Introduction
Recently, I was proposing exercises for my mentee, to help him learn Kubernetes, I had written a README with the projects he’d work on.
I asked him to push the project to the repo, and later he said he messed it up and the README was gone. The problem? He had force pushed on main 😬.
I did not have the repo cloned locally – since I had only written the README – so I thought I couldn’t recover it.
I knew he would be able to restore it locally, since Git stores every change – even force pushes.
However, I thought: GitHub would also store it, since it is also a Git repository and I remember seeing force pushes logged in PRs (with the previous and after commit hash).
Thus, I went looking out how to recover it, via GitHub.
Recovering commits before a force-push
I saw some posts of recovering the commit using GitHub’s API, however we use an enterprise edition, which I did not know the API endpoint, so I decided to use GitHub’s CLI (gh).

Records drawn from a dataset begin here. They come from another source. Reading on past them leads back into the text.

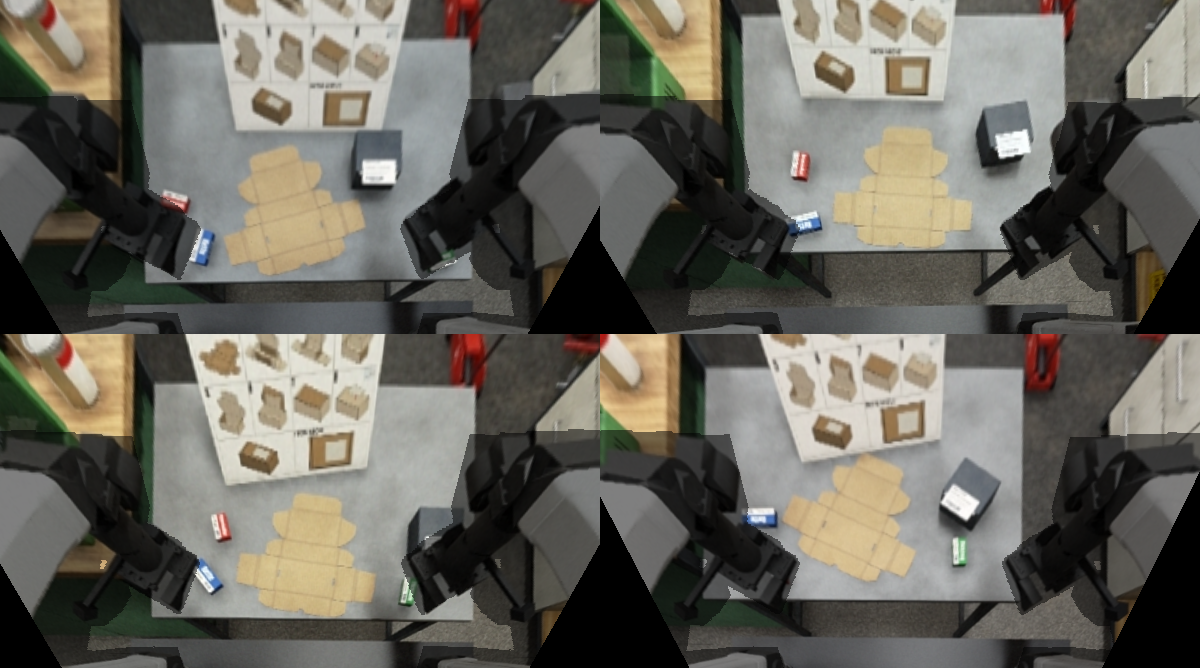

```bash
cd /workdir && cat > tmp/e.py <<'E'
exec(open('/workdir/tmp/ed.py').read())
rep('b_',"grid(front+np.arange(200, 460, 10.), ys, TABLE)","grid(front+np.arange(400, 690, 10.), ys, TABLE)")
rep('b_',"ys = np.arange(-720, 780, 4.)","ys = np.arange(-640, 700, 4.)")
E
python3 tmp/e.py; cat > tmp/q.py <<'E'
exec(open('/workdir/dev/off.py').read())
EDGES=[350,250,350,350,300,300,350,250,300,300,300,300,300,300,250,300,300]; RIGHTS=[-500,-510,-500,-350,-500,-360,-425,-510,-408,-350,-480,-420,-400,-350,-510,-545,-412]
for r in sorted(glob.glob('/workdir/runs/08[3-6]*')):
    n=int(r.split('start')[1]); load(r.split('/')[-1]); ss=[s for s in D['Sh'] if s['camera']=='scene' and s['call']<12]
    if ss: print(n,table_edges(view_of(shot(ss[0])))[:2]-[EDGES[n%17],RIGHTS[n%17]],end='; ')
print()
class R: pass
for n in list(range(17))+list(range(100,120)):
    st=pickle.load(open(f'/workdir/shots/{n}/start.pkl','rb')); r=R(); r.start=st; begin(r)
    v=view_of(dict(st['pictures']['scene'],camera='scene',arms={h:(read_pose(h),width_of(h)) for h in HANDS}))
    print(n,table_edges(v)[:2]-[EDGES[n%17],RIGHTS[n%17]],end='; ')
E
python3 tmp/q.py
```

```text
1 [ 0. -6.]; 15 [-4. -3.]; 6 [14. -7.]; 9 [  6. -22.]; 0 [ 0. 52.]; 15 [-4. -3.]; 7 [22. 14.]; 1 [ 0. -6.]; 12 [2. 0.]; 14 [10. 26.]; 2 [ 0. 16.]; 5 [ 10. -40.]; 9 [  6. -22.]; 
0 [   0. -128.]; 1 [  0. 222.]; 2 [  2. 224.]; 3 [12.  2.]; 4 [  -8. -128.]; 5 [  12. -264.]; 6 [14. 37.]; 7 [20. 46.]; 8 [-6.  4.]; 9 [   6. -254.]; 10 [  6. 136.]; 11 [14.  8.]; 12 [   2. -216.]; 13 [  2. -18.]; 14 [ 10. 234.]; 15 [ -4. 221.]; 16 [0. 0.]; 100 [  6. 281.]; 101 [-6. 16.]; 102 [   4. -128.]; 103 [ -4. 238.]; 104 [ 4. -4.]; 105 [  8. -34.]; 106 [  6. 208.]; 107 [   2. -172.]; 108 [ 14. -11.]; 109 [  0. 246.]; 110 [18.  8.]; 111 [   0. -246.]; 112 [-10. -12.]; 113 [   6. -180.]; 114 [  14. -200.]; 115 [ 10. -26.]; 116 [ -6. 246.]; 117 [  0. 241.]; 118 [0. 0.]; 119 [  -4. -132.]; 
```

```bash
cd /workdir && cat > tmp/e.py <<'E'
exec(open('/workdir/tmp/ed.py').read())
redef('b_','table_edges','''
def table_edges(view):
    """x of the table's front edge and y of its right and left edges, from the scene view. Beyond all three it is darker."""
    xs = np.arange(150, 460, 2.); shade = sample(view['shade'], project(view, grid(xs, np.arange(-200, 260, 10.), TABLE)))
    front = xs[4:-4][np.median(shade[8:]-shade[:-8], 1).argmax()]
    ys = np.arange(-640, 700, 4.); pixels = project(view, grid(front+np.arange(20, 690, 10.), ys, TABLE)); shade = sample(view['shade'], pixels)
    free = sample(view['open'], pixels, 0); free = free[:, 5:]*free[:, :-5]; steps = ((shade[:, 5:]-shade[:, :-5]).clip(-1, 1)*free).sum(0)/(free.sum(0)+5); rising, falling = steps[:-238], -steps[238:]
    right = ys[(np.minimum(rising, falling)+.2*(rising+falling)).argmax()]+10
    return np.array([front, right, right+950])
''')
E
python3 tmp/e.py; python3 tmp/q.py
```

Note: this is also the best way, since you become less coupled with Git’s API changes.
Login to your GitHub instance
gh auth login --hostname <hostname here>
Omit –hostname if you’re using GitHub.com
Get all events of the repository
gh api /repos/<owner>/<repo>/events --method GET | jq > events.json
<owner> is either the organization or the user where the repository is
<repo> is the repository name
Find the commit hash
Find the payload.before of the guilty commit in the json. (hint: look for a PushEvent)
Example:
{
"id": "1337",
"type": "PushEvent",
...
"payload": {
...
"ref": "refs/heads/main",
"head": "1234redacted",
"before": "0000redacted",
"commits": [
{
"sha": "1234redacted",
"author": {
"email": "mentee@evilcorp.com",
"name": "Mentee"
},
"message": "feat: add project code",
...
}
]
},
...
},
Create a branch on the old commit
gh api /repos/<owner>/<repo>/git/refs -f "ref=refs/heads/chore/recovered" -f "sha=0000redacted" --method POST
This will create a branch named chore/recovered on the commit before the force push. (the refs/heads part makes it create a branch)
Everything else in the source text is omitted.